Великое Лихо - 2 - Волков Сергей Юрьевич - Страница 54
- Предыдущая
- 54/94
- Следующая
- Дяденька, Зугур, поворотитесь-ка... - негромко окликнул спрощиков Луня, что стоял с Руной немного позади, на пару ступенек ниже. Волхв и вагас обернулись и увидели на лестнице, чуть ниже, шагах в десяти, шестерку полканов с натянутыми луками в руках. Наконечники стрел, горящие золотым, были направлены на людей, и позы, и выражения ликов полканьих говорили как бы: "Лучше подчинитесь, а не то..."
- Ну вот, Зугур, теперь доволен будь - выбора у нас не стало. проговорил волхв усталым и обиженым голосом и первым шагнул через порог, ступая на полированный камень пола Славных Палат.
* * *
Путники шли по огромным, поражающим своим убранством, залам и горницам, залитым идущим отовсюду ярким светом, пред ними бесшумно открывались створки высоченных внутренних врат, дверей, разъезжались златотканные занавеси, и все дальше и дальше, в самую глубь палат Магуры уходили они, и все сумрачнее, все настороженнее и суровее становилось лицо волхва...
Наконец, после того, как путники, минув огромный и сказочно красивый зал, вошли через высокую, стрельчатую арку в длинную горницу, увидали они длинные столы, крытые желтыми с красной каймой скатертями, у столов скамьи без спинок, шкурами разных зверей укрытые, а вокруг - сотни каменных и бронзовых поставцов, в которых горели факела.
Столы были уставленны явствами, и чего только тут не было!
* * *
Не так, чтобы уж очень часто, но приходилось Луне в родном городище бывать на пирах разгульных, на тризнах, кои иной раз и свадебные пиры превосходили, и повидал, как он сам думал, молодой род немало кушаний всяких, на вкус дивных, и в приготовлении тяжких, большого ума, труда и искусности от стряпух требующих.
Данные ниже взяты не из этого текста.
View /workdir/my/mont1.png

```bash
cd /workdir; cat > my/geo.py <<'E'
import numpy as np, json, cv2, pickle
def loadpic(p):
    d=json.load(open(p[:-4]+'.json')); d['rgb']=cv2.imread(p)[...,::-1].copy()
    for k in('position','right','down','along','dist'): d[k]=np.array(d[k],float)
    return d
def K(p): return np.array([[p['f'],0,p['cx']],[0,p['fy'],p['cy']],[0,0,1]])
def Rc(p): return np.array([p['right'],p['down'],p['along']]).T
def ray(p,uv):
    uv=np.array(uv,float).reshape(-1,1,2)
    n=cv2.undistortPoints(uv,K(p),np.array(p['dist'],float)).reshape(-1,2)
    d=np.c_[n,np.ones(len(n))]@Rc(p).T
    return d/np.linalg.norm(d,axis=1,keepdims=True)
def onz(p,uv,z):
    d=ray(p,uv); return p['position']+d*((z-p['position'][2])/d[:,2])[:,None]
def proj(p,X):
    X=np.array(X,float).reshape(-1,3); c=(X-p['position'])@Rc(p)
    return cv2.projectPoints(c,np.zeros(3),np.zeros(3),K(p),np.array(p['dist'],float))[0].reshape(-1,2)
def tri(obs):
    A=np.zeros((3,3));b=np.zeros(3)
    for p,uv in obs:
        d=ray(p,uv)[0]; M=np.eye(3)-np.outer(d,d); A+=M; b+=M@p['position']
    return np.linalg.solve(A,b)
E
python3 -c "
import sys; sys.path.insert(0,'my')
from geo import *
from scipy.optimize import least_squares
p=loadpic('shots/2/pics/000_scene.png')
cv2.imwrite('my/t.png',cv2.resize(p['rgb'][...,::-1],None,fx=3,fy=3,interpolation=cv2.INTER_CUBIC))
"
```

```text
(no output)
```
Но то, что тут, на столах в Славных Палатах увидал Луня, поразило его, до глубины душевной и до самой последней телесной жилки проняло, и захотелось пуще жизни Луне усесться на скамью широкую, на шкуру мягкую, и отведать...
Сперва, пожалуй, вон, осетра копченого, жиром истекающего, с лучком, что кружочками нарезан и вдоль шипастого рыбьего бока уложен.
Потом рябца, в молотых травках обваленного и на вертеле жаренного, поглодать, черемшой квашенной заедая. Но это все так, для затравки. Подзакусив малость, хмельного взвара пенистого отхлебнуть было б не плохо, от души отхлебнуть, ендову ополовинив.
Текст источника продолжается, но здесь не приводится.